A very simple algorithm, but in this came the trick that this post is about. The challenge is with step 2 of the above algorithm. This means that we need a way of:

  • Determining every possible permutation of operators
  • Tracking what permutation should be checked, and getting the correct placement of addition and multiplication operations
  • Ensuring that we don’t check any permutation more than once and
  • Ensuring that we do check every permutation at least once

Since we only have two possible operators we can go ahead and represent each operation with a one bit value (in my case I said a 0 meant addition, and a 1 meant multiplication). Now the cool part, since we know how many operators are present in a given calibration, we can actually determine all of the possible permutations for a given calibration by creating a binary integer of (in my case) all multiplication operations, and counting from zero to that number. For example:

0000 0000 - 8 operator equation where all operators are addition
0000 0001
0000 0010
---------
1111 1101
1111 1110
1111 1111 - 8 operator equation where all operators are multiplication

This is cool, because by simply counting from zero to whatever number our ‘all multiplication’ permutation is we’ve already determined all possible permutations, we can easily ensure that we check all permutations and none more than once, and we can track what permutation is currently being checked and how the operators should be positioned by just inspecting the iteration that we are currently on! The permutation’s specific positioning is encoded in our iteration, we just have to for loop through each bit of that integer to get our addition or multiplication values.

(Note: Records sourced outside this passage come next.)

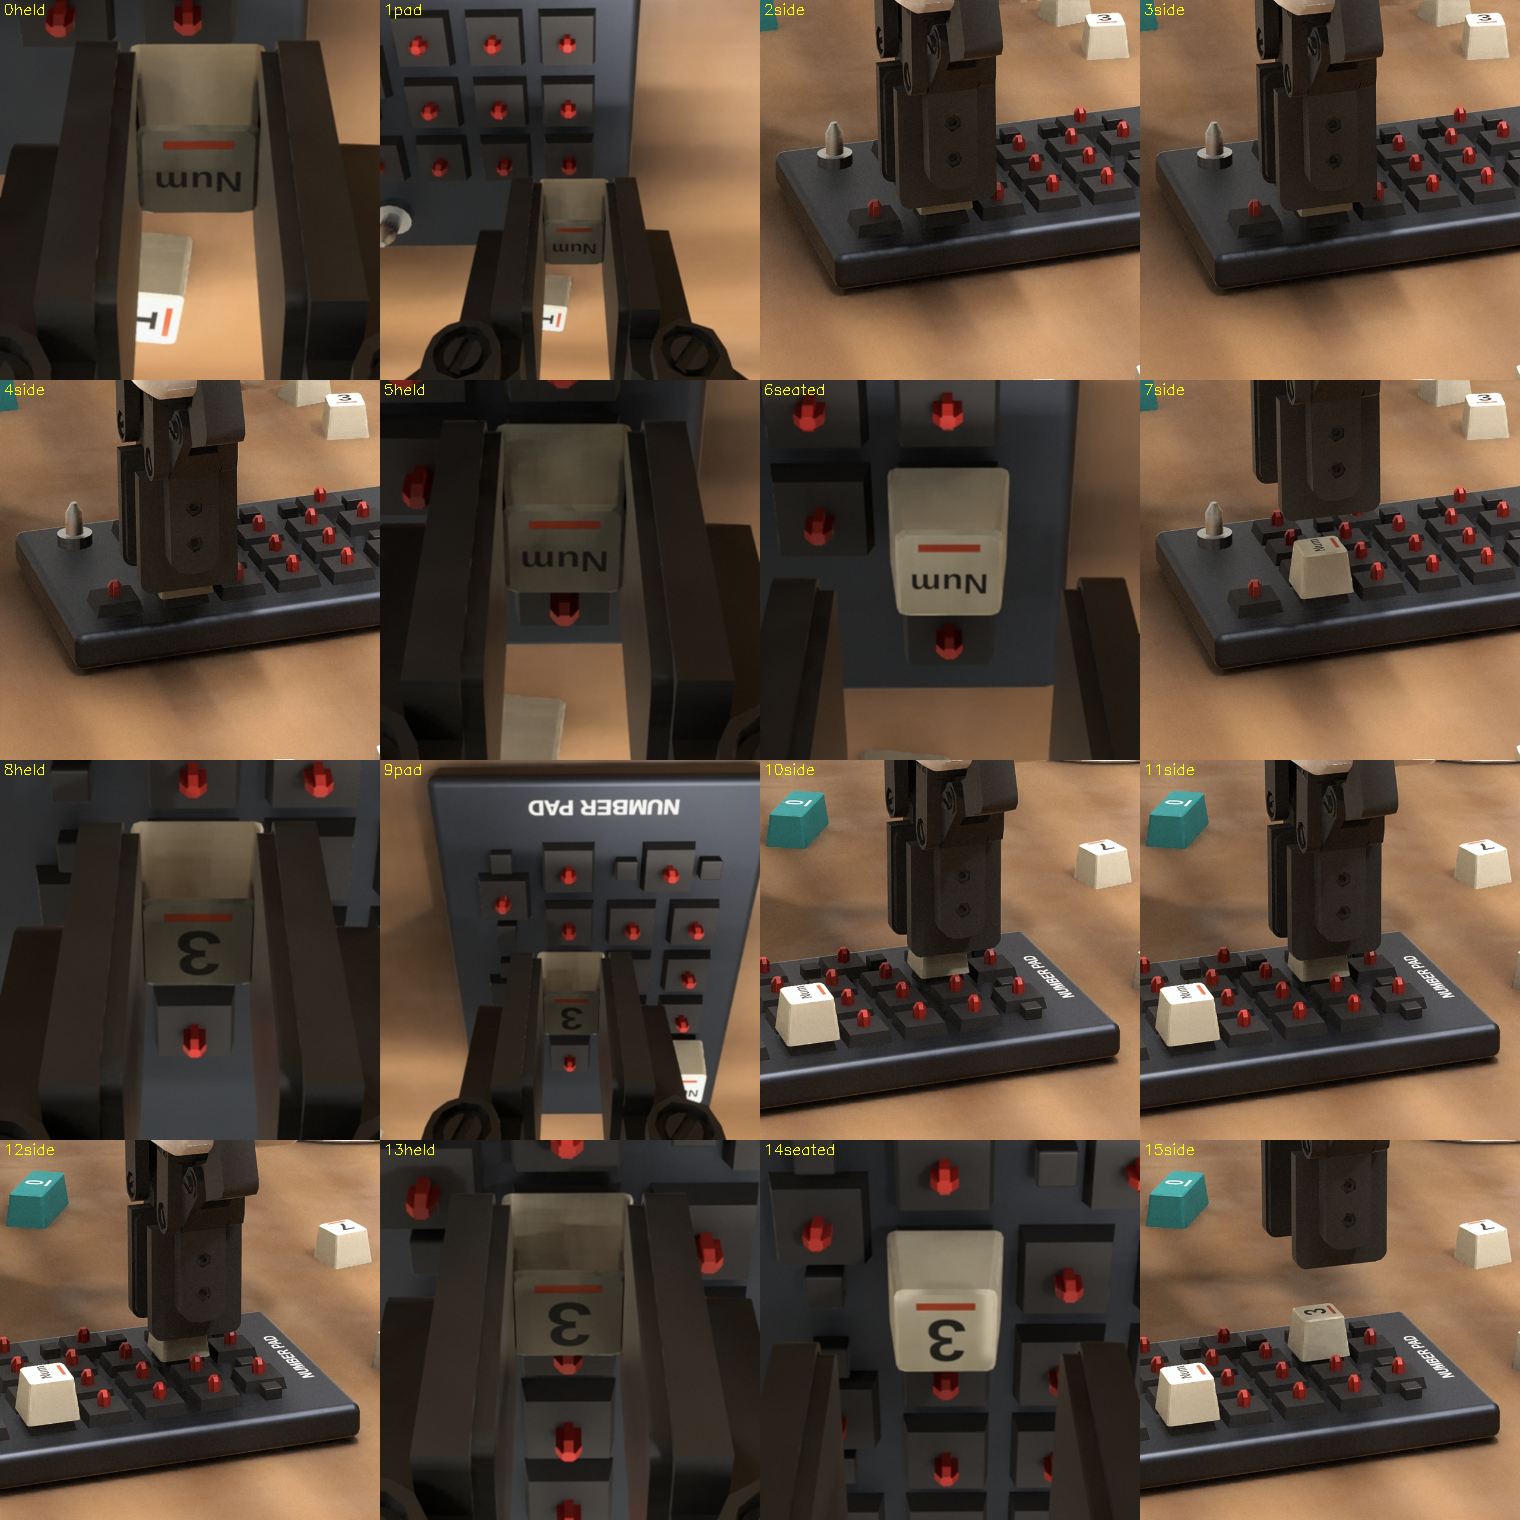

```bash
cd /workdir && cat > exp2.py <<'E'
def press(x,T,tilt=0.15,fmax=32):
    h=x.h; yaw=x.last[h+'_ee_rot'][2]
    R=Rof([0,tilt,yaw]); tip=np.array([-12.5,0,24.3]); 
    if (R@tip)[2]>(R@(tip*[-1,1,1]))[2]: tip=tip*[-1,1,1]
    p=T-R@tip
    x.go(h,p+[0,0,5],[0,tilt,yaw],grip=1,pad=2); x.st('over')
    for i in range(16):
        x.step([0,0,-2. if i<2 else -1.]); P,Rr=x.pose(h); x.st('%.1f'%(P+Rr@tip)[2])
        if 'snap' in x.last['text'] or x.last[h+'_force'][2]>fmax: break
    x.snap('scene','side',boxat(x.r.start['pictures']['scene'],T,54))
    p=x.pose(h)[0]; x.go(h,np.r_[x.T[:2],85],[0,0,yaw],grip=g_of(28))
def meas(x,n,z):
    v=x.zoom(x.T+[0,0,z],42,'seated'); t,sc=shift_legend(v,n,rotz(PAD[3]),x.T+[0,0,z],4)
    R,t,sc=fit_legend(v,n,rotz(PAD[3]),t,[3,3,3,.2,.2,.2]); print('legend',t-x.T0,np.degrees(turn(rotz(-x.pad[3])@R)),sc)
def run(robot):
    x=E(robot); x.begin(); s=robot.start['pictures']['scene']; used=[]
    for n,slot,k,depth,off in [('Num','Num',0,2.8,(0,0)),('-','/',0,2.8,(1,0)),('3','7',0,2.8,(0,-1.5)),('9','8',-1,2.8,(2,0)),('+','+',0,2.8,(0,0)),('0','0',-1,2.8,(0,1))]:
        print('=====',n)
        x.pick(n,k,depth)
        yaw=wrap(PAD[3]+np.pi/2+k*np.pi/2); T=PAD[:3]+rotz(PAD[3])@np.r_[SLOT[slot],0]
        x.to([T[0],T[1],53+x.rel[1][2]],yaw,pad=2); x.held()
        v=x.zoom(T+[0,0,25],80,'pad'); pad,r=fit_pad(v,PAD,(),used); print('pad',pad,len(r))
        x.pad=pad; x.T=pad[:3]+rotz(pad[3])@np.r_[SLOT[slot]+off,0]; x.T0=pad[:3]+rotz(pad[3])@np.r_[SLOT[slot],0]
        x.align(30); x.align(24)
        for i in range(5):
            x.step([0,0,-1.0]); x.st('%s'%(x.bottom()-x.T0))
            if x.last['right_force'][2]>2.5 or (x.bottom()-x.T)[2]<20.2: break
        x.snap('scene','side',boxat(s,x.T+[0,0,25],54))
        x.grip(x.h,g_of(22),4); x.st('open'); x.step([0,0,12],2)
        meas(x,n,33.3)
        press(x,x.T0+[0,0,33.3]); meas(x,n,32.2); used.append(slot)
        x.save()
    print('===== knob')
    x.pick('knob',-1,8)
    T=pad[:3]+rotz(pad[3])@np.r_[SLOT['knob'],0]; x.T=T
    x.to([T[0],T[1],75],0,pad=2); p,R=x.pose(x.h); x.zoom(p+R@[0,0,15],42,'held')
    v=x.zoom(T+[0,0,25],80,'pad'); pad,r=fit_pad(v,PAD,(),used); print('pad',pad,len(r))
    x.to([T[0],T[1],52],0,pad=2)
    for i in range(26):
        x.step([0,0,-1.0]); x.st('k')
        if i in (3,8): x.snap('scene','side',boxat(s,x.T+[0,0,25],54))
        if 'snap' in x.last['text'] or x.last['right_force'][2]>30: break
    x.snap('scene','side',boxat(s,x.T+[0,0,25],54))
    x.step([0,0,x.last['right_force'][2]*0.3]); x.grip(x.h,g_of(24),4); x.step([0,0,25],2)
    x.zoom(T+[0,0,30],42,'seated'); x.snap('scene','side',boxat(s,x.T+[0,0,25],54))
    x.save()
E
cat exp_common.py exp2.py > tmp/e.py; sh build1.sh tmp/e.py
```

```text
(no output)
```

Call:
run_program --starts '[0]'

In my actual code, checking one calibration for whether or not it was valid ended up looking like this:

Permutation_Sol_1.png

Now every Advent of Code problem comes with a ‘part two’ that is only revealed when you are able to correctly answer the first problem. It always involves the same puzzle input data and is related to the first problem, but with a slight twist. In the part two for this problem you have to calculate a very similar result to that of part one, but instead of only addition and multiplication operators there is now a third operator called ‘concat’, that concatenates the integer on the left with the integer on the right.

123 || 456 = 123456

Outside of the straight forward challenge of making a method for this new operation (involving string converting the param integers, concatenating the strings, and parsing a long out as a result), this poses a challenge with our first solution. Since we can no longer define each operator as either a 0 or a 1, we can no longer encode our operations in an integer in the same way that we were earlier. However, we can modify our solution by shifting two bits in to our range for every operator instead of one, and making a truth table.

0 0 | Addition
0 1 | Multiplication
1 0 | Concatenation
1 1 | Not used (invalid)

This solution proceeds exactly as the solution for part one did, except as stated earlier our ’top level’ permutation now has two 1s for every operator instead of 1, and when checking each operator we have to shift out two bits per operator. Here’s how my code ended up looking:

Permutation_Sol_2.png

Importantly (and this was a bug when I first coded this up), any permutation in which there is any 0b11 operator at all would be invalid. 0b11 in this case is not simply a NOP, it’s a completely invalid permutation as that operator doesn’t exist.

Another important thing, with this solution we’re doing quite a bit more work then we need to. Since 0b11 is not a valid permutation, we don’t actually need to be checking that at all, and we end up checking 25% more permutations then we need to. Also, where the time complexity of our original problem was 2^n-1, the complexity of this solution is 4^n-1. Still exponential, but clearly takes quite a bit more time. When I ran this (single threaded) on my Ryzen 9 it took 25 ms to solve part 1, but it took almost a MINUTE to solve part 2!

Lots of talk for one small algorithm, but it was such a cool idea that I wanted to post about it. The idea of using your iterator as a bitmask to check all possible permutations of an array is a problem that I could see myself running into even outside of fun riddles like this, and this is a pretty novel way to solve it.